Intraday bias in USD/CAD remains neutral as range trading continues. On the upside, decisive break of 1.3612 resistance will resume whole rise from 1.3176 towards 1.3897 resistance. On the downside, firm break of 1.3419 support will argue that rebound from 1.3176 has completed. Near term outlook will be turned bearish for 1.3357 support first.

In the bigger picture, price actions from 1.3976 (2022 high) are viewed as a corrective pattern only. In case of another fall, strong support should emerge above 1.2947 resistance turned support to bring rebound. Overall, larger up trend from 1.2005 (2021 low) is still expected to resume through 1.3976 at a later stage.

AUD/USD Daily Report

Daily Pivots: (S1) 0.6492; (P) 0.6508; (R1) 0.6534; More....

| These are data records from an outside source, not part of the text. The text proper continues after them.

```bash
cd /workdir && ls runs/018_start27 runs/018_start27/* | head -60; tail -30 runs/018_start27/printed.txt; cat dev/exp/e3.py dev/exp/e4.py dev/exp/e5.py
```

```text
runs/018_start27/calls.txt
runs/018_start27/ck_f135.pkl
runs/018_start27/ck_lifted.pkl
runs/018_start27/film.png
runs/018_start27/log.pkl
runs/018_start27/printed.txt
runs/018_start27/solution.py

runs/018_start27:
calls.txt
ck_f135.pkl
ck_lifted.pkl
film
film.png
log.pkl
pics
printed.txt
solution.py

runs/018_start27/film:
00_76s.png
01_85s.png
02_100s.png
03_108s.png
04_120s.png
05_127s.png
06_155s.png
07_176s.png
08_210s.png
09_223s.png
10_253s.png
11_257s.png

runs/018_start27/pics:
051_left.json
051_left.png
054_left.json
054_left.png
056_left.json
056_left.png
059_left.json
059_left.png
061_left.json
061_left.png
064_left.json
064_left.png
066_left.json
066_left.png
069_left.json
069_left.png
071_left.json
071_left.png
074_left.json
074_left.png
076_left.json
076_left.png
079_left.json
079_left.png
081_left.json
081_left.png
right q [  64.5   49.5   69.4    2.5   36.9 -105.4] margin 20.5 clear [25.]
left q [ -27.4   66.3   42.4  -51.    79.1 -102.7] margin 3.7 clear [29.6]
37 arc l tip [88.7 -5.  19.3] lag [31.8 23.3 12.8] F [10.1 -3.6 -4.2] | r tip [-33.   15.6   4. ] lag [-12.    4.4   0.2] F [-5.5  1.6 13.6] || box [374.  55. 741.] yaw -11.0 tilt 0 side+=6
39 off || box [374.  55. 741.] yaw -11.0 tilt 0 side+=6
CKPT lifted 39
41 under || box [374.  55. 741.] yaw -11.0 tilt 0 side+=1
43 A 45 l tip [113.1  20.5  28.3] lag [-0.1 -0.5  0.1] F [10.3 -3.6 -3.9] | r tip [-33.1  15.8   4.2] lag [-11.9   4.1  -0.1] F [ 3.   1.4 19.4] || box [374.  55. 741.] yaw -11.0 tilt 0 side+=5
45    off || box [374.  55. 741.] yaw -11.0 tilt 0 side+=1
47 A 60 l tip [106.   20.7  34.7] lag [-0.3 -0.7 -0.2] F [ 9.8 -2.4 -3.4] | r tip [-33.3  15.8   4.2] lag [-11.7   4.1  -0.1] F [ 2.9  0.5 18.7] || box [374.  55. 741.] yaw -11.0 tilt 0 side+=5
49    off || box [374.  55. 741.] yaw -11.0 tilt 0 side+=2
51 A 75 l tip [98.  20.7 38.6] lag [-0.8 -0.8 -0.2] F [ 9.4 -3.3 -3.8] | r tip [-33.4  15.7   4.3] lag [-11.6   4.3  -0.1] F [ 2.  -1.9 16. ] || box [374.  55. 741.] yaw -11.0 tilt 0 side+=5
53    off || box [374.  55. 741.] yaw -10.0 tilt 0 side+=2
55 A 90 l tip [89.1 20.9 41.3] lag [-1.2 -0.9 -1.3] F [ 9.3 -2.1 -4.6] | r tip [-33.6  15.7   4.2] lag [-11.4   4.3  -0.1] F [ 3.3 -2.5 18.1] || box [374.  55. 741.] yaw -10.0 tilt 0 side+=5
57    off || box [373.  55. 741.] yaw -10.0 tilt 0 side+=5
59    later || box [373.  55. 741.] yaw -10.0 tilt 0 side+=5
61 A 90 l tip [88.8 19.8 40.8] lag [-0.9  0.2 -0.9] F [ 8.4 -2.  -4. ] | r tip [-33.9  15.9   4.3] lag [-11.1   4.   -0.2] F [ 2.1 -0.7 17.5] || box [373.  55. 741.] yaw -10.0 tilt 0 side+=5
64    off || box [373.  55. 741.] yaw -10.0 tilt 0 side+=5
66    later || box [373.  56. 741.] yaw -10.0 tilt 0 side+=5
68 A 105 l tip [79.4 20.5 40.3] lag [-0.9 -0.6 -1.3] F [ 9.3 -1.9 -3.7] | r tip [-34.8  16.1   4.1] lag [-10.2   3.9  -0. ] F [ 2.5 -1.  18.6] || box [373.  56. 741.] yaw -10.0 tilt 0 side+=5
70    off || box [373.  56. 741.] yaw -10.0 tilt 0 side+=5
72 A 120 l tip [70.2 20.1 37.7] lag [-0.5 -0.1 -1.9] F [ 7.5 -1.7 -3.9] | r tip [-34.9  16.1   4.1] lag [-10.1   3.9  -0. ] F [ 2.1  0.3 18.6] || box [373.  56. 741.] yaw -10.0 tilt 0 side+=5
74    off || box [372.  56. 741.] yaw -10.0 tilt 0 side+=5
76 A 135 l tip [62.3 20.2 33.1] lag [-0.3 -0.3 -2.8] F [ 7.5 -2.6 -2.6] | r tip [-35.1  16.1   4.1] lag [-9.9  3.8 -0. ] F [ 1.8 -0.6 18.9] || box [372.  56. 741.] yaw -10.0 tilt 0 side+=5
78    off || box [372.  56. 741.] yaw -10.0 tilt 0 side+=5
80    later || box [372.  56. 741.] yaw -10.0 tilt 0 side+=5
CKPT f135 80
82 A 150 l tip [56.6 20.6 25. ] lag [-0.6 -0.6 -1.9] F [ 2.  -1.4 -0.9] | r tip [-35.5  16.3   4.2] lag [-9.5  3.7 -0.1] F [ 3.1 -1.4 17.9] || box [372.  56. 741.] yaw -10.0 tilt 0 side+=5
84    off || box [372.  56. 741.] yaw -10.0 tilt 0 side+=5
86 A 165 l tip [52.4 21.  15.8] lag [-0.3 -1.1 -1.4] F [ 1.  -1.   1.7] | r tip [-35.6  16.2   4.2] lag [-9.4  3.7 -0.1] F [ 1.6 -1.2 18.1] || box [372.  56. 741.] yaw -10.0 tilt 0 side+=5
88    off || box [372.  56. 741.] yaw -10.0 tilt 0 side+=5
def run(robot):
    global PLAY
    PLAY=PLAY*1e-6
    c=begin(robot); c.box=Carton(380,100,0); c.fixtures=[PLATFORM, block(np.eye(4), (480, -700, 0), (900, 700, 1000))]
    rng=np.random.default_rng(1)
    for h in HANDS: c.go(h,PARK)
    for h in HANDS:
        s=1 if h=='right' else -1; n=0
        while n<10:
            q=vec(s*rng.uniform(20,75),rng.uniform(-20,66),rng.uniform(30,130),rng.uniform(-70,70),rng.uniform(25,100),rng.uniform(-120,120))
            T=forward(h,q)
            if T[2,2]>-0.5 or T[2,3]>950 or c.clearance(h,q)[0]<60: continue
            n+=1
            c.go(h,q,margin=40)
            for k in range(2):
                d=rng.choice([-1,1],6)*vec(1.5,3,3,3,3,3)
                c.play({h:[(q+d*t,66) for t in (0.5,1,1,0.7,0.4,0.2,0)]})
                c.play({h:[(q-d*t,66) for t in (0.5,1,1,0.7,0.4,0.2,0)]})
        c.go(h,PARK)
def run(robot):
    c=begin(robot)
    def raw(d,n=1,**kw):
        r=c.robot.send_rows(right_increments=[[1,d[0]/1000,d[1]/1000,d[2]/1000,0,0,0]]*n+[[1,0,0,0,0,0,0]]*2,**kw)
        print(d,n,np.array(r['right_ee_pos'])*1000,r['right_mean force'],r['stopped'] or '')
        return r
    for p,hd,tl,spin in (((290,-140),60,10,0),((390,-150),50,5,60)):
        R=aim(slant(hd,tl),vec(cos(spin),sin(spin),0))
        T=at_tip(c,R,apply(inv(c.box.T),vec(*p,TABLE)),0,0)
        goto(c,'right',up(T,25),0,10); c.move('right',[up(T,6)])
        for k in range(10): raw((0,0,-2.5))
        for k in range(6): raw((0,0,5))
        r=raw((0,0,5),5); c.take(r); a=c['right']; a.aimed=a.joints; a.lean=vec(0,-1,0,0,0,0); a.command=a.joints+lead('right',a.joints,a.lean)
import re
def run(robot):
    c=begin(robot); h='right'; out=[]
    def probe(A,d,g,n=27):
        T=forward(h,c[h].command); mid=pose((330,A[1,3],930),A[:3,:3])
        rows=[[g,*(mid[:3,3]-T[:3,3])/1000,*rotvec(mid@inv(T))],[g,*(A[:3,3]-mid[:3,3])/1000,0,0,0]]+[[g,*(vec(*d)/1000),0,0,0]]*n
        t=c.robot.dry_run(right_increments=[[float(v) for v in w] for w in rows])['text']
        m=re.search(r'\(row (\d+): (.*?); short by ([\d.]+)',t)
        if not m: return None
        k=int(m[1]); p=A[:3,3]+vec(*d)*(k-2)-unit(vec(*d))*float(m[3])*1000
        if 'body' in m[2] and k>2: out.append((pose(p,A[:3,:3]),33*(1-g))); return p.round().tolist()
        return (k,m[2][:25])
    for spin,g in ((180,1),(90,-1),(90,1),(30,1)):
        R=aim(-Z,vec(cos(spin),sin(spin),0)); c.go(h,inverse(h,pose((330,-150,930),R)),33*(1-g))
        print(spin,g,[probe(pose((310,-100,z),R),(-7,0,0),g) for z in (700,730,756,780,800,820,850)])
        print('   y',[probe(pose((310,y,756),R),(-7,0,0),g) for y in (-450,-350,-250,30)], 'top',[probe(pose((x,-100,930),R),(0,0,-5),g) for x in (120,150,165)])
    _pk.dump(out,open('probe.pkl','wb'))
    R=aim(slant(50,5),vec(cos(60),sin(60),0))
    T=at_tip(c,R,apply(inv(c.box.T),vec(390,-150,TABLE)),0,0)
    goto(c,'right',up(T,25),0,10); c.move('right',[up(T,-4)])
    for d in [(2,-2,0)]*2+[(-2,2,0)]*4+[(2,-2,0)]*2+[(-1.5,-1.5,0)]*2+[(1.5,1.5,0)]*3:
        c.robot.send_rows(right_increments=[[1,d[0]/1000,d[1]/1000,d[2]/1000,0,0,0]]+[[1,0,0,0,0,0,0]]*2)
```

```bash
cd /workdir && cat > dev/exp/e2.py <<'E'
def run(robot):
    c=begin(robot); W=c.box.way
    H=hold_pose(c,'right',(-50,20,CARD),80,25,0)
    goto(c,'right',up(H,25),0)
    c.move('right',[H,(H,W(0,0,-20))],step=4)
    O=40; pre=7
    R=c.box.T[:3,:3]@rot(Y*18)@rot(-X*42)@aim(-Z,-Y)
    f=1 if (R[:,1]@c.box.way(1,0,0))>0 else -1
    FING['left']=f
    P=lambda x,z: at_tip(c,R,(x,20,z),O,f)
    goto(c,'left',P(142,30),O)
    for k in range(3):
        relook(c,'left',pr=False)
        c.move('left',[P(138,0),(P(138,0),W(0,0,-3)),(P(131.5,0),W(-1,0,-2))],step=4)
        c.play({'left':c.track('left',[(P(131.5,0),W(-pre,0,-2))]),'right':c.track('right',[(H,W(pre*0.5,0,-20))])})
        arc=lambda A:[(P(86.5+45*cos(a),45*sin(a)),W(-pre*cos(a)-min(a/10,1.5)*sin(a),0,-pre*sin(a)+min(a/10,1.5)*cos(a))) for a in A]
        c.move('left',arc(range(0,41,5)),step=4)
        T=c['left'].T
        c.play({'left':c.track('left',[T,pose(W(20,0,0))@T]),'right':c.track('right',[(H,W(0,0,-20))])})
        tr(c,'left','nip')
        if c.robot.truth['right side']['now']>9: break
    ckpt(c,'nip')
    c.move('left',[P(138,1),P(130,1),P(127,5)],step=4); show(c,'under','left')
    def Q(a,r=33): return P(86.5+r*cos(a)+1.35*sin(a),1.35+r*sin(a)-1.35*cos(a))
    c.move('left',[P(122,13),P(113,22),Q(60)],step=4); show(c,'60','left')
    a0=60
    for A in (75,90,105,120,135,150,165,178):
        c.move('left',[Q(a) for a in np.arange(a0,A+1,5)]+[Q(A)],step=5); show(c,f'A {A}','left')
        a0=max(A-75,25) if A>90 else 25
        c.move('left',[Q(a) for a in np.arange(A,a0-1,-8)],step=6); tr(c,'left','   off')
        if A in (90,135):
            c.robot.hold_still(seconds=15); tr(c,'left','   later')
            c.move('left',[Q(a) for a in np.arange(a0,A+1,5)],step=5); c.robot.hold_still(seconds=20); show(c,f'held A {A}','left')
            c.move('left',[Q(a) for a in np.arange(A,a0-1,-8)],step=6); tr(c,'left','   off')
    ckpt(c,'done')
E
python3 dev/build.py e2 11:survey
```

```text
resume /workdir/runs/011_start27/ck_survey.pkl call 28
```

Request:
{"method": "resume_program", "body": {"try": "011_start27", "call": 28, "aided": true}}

Intraday bias in AUD/USD is turned neutral again with current recovery. For now, risk will stay on the downside as long as 0.6538 minor resistance holds. Below 0.6480 will target 0.6442 support. Firm break there will resume whole decline from 0.6870 and target 61.8% projection of 0.6870 to 0.6442 from 0.6666 at 0.6401. Nevertheless, break of 0.6538 will delay the bearish case, and turn bias to the upside for stronger rebound.

In the bigger picture, price actions from 0.6169 (2022 low) are seen as a medium term corrective pattern to the down trend from 0.8006 (2021 high). Fall from 0.7156 (2023 high) is seen as the second leg, which might still be in progress. Overall, sideway trading could continue in range of 0.6169/7156 for some more time. But as long as 0.7156 holds, an eventual downside breakout would be mildly in favor.